By injecting human embryonic stem cells into the brains of fetal mice inside the womb, scientists in California have created living mice with working human brain cells inside their skulls.
The research offers the first proof that human embryonic stem cells – vaunted for their potential to turn into every kind of human cell, at least in laboratory dishes – can become functional human brain cells inside a living animal, reaching out to make connections with surrounding brain cells.
The human cells had no apparent impact on the animals’ behavior. About 100,000 cells were injected into each animal; just a fraction survived in their new hosts. The animals’ brains were still more than 99 percent mouse – a precaution that helped avoid ethical objections to creating animals that were “too human.”
Mice with humanized brains could provide a living laboratory where scientists can study human brain diseases and drug companies can test the safety of experimental medicines.
“Let’s say you’re in the last stages of research before testing a new drug in humans,” said lead researcher Fred Gage of the Salk Institute for Biological Sciences in La Jolla, Calif. “This could help tell you what effect it will have on human neurons inside a brain.”
The work, published in today’s issue of the Proceedings of the National Academy of Sciences, is the latest in the ethically challenging field of human-animal “chimera” research – a reference to the Chimera of Greek mythology, which had a lion’s head, a goat’s body and a serpent’s tail.
In previous studies, scientists had injected brain cells from aborted human fetuses into the brains of rodents and shown that the human cells could survive and migrate to various brain regions. But because those human brain cells were relatively mature, they were larger than their rodent counterparts and it often was unclear whether they were working.
The new work, which started with human embryonic stem cells instead of cells that had already become brain cells, showed that those human cells developed into all the major kinds of cells normally found in mammalian brains, namely neurons and nerve-nurturing glial cells.
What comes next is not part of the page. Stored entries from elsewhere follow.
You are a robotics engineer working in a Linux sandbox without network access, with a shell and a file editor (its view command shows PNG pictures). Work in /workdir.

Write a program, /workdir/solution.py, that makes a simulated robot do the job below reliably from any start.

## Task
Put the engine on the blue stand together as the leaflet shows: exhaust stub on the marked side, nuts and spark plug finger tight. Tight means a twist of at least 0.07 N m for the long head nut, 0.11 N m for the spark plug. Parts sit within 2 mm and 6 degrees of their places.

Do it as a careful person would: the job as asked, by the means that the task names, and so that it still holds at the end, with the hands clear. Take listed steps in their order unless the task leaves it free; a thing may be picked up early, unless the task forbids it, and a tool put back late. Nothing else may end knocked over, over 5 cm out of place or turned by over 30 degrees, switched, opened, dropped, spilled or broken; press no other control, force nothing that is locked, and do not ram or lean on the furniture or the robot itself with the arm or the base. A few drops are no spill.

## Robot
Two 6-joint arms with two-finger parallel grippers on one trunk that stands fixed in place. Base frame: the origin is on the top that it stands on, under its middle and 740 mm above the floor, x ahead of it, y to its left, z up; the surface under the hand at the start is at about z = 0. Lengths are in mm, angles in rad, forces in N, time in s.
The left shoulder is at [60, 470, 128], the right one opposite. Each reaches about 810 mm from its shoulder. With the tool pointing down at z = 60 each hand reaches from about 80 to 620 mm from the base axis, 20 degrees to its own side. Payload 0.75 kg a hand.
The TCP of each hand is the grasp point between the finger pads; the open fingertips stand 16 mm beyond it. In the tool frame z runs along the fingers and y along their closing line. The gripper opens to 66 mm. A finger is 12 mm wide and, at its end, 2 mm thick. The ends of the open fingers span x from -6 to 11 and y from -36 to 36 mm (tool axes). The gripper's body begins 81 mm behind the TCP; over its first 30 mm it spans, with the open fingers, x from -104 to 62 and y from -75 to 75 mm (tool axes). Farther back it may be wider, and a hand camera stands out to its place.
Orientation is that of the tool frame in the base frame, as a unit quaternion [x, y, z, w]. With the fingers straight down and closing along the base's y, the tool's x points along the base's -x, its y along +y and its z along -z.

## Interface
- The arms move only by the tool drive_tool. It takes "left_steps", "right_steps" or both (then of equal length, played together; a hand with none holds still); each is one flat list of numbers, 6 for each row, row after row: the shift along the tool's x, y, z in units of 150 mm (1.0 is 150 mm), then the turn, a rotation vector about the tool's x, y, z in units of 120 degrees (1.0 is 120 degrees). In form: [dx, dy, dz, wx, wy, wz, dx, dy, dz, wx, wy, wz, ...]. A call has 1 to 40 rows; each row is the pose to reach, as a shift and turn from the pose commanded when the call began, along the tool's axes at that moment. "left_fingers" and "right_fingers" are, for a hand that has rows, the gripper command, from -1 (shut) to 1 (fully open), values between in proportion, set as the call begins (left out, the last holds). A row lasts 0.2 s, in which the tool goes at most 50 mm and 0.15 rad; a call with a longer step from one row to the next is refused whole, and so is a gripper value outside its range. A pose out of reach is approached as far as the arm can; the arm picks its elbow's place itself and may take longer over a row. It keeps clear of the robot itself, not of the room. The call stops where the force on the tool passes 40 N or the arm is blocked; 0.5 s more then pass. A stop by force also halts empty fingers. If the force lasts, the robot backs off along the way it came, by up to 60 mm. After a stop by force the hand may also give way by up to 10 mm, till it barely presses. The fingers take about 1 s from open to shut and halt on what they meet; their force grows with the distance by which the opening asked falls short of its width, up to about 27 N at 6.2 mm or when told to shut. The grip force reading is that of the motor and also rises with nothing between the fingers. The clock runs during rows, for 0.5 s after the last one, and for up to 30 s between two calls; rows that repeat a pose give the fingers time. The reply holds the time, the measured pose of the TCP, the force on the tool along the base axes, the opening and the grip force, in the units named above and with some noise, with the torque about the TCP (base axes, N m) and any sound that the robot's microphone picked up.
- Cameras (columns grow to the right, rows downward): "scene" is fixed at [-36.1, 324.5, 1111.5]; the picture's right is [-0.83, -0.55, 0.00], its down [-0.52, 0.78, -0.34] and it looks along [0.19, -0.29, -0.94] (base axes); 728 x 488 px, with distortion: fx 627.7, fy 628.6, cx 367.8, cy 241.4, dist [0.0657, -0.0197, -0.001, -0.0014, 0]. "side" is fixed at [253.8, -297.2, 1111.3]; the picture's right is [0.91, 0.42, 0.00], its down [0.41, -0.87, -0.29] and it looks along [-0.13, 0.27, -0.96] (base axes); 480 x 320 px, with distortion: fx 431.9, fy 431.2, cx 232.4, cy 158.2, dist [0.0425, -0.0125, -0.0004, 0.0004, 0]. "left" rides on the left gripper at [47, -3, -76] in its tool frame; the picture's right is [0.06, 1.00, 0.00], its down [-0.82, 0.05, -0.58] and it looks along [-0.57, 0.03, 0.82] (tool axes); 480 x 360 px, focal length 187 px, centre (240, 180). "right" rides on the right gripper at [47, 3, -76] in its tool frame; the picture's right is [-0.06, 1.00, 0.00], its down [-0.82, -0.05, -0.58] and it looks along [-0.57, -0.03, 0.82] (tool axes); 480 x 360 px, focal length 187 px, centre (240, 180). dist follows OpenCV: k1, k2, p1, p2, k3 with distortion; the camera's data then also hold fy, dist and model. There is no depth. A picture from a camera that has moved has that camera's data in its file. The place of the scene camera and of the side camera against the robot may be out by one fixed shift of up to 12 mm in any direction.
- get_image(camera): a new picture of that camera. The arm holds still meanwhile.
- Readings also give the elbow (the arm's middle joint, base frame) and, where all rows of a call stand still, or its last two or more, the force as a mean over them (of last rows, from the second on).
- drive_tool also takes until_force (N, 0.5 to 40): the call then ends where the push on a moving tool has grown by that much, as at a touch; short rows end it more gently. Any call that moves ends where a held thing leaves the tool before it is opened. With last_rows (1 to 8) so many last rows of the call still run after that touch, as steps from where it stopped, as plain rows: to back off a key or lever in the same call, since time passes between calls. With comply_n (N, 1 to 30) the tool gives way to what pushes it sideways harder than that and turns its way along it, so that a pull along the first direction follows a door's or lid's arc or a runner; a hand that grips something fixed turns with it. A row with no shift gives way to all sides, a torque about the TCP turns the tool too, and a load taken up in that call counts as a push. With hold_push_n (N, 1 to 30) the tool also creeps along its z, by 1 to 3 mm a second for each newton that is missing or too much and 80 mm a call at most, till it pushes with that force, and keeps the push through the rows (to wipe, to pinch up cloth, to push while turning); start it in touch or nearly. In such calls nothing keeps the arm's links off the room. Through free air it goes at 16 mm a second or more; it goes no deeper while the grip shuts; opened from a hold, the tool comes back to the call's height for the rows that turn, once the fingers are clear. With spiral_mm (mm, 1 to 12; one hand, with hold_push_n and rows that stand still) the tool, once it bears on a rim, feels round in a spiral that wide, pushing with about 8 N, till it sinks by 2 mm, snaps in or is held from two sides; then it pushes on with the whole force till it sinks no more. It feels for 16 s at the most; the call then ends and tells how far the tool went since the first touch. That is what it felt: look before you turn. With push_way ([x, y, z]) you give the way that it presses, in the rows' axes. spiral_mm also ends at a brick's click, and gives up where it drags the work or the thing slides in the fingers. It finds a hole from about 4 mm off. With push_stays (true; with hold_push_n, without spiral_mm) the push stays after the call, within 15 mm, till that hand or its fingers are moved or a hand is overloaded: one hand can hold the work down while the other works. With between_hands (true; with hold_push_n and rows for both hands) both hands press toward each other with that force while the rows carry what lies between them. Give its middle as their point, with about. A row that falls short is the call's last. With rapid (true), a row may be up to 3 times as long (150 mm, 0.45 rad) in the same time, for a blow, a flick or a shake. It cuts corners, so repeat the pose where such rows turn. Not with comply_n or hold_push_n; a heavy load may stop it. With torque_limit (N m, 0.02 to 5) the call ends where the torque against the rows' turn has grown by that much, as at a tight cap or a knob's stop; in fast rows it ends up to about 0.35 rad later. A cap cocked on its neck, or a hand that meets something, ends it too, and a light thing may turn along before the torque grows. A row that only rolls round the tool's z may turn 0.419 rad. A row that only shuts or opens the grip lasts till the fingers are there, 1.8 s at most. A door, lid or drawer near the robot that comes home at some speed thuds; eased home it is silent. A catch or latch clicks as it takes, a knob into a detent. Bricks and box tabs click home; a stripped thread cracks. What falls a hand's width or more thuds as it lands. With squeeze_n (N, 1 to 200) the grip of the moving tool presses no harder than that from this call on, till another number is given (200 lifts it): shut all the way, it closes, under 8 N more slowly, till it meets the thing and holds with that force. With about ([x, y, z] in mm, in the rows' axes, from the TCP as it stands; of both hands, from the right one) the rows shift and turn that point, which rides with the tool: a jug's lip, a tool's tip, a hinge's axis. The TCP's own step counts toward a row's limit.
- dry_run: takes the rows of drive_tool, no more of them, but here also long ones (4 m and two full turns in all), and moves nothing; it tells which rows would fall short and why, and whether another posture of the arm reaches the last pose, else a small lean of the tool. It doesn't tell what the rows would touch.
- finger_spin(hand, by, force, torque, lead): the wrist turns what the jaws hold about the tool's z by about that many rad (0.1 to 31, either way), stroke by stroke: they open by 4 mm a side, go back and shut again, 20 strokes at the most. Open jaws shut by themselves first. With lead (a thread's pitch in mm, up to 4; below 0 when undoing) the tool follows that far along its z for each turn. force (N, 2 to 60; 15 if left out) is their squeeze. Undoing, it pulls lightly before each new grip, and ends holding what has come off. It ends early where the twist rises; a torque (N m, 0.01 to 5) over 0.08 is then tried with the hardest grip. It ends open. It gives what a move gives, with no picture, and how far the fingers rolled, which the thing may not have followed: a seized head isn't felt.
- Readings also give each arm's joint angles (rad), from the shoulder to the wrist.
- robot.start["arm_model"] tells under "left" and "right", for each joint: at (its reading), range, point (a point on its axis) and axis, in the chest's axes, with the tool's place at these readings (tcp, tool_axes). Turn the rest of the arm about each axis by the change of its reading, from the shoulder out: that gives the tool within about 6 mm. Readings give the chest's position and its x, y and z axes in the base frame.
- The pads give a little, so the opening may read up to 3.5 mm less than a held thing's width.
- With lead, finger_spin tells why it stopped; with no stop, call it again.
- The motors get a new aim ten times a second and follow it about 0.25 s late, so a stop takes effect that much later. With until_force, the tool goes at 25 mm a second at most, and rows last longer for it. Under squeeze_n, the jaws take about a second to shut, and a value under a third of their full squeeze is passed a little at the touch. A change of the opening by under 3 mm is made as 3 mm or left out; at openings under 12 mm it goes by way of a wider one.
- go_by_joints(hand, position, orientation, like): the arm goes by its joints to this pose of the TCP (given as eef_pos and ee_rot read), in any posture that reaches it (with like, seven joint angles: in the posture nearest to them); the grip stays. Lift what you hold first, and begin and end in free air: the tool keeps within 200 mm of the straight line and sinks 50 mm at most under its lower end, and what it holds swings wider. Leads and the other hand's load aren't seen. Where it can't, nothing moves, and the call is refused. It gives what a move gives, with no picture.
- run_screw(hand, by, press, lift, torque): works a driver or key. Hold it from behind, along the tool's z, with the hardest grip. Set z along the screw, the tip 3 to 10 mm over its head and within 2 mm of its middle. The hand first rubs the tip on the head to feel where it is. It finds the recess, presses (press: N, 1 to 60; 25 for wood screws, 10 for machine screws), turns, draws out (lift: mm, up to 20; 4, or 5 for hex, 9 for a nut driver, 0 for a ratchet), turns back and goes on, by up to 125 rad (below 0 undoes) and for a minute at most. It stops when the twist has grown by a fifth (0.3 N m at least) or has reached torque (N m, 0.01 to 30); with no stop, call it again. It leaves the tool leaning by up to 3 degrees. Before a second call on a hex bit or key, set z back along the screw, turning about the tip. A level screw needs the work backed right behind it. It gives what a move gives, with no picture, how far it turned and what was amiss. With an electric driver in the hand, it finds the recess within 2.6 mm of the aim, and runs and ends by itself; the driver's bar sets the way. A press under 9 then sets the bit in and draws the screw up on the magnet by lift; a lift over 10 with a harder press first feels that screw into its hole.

It also showed that the neurons are biologically active and make what appear to be good connections, or synapses, with adjacent mouse cells.
“It’s the best evidence yet that they are integrating and functioning,” said Irving Weissman, a Stanford University stem cell scientist. “It’s a nice advance.”
Reflecting growing concerns about the ethics of making animal-human hybrids, the National Academy of Sciences earlier this year released voluntary guidelines on chimera research that have been adopted by major research institutes and have been made mandatory in California for state grant recipients. The rules aim to limit the extent to which animals – especially primates – get humanized and to prevent the creation of human embryos inside animal wombs through the mating of animals bearing human eggs or sperm.
Those rules were not drawn up when the Salk experiments were conducted, but the protocol had the approval of the institute’s ethics board. Moreover, before the results were published, the team asked for a new review, which concluded the work would have been approved under the new NAS guidelines, Gage said.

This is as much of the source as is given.